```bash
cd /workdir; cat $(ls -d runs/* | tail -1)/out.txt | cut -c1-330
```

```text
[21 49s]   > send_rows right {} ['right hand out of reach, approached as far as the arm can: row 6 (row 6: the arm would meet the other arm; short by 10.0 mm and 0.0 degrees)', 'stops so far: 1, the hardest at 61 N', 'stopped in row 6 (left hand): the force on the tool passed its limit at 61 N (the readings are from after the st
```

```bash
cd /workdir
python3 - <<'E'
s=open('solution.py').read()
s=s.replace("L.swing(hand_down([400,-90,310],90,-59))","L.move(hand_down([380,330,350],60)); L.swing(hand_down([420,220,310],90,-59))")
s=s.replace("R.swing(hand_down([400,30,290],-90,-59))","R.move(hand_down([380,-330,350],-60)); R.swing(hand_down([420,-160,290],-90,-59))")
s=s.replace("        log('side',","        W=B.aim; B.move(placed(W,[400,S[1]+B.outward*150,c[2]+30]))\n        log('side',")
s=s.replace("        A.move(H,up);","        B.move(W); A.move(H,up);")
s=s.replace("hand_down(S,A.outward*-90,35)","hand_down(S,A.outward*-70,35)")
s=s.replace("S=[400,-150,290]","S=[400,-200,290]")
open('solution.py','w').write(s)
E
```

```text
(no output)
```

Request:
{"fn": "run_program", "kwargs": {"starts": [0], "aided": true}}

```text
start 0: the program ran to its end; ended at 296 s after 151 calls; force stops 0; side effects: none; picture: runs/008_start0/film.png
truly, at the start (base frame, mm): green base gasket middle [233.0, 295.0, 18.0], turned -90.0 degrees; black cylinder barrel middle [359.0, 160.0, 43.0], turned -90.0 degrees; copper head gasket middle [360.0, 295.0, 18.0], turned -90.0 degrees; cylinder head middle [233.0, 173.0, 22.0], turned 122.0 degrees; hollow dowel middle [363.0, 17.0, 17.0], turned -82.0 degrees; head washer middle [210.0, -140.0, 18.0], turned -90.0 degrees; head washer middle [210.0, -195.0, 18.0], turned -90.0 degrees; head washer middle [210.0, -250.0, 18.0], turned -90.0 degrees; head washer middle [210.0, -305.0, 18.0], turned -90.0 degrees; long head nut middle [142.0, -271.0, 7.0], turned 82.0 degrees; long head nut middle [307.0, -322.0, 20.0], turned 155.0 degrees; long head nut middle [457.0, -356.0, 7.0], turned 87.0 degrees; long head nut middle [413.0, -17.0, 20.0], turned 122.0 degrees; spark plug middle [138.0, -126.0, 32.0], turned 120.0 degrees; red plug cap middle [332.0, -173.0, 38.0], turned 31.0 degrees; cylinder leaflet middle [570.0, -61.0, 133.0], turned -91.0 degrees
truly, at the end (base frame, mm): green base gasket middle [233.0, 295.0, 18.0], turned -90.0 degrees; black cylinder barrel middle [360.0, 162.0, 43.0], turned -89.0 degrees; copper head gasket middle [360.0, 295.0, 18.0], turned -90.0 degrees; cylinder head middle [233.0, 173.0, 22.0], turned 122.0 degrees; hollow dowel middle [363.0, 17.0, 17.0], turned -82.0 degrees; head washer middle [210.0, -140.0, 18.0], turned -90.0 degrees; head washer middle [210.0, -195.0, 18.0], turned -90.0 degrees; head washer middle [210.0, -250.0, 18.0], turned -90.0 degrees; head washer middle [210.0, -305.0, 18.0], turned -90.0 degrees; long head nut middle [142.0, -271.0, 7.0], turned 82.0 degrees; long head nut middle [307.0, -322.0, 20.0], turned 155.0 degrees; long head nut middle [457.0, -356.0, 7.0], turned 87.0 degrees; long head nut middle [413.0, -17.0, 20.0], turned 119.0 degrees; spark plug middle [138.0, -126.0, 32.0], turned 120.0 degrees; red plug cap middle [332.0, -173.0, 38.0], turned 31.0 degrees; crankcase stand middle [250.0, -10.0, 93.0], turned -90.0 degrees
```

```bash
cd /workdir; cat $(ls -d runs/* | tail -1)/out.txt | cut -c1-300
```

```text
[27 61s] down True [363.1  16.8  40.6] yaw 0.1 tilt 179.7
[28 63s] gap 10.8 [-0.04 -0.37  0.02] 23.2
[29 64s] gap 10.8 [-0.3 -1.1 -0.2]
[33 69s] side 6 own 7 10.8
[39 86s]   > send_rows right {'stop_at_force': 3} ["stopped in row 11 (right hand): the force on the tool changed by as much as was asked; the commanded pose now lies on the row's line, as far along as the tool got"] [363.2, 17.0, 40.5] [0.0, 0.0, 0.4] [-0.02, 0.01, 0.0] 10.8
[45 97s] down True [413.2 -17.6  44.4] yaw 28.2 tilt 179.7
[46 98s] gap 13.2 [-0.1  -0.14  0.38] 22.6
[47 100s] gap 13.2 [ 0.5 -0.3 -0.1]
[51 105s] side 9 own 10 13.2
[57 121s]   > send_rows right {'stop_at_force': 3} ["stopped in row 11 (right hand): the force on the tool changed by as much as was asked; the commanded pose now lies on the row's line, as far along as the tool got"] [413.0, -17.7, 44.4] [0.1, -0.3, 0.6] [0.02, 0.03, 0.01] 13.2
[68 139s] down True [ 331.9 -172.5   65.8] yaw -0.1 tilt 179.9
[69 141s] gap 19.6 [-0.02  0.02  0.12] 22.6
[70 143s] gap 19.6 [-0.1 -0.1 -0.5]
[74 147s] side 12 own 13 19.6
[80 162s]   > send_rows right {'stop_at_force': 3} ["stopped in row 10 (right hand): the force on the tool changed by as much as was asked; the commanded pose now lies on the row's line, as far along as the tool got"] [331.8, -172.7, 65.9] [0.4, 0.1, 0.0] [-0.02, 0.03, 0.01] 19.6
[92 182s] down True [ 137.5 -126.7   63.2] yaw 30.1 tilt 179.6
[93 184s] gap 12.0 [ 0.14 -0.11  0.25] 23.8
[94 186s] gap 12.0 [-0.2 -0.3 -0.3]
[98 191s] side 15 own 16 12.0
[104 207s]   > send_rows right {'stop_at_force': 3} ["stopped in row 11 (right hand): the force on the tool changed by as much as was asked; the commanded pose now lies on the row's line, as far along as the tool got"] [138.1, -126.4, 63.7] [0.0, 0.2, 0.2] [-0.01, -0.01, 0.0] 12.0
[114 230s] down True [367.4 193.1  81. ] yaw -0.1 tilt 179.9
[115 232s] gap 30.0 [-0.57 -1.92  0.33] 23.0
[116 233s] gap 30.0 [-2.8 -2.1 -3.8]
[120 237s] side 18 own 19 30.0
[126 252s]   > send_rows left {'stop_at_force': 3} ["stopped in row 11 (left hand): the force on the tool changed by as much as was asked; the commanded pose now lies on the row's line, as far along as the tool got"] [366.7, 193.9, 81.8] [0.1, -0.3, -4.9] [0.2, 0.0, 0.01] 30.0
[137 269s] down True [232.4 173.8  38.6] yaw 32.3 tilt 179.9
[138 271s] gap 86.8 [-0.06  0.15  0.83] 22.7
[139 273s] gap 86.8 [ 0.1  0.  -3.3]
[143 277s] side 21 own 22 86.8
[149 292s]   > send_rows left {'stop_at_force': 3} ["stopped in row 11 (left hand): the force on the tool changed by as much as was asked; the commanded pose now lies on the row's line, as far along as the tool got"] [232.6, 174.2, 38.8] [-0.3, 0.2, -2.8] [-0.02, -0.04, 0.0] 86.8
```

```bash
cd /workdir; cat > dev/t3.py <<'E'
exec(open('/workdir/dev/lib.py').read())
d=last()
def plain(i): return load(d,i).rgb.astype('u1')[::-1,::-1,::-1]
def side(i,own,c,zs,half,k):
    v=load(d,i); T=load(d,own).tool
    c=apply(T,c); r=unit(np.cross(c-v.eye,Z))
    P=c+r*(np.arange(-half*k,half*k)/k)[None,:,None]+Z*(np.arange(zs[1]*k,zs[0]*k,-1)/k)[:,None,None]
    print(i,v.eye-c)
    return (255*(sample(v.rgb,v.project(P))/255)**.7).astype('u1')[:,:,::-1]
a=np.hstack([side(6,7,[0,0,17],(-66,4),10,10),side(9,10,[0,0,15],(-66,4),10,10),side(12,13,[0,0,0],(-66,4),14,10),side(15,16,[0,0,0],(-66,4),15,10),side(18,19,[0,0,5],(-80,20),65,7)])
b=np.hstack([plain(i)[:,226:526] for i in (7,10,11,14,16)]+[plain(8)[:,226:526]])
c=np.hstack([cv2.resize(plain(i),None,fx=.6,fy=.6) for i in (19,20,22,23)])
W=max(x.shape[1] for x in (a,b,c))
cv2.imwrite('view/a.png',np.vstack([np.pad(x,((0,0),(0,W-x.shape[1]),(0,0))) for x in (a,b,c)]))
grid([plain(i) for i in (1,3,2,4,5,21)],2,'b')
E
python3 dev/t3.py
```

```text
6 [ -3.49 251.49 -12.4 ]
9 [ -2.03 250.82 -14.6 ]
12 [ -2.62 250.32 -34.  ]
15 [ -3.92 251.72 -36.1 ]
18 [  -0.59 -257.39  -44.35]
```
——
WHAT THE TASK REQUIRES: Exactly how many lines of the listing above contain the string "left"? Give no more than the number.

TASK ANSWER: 3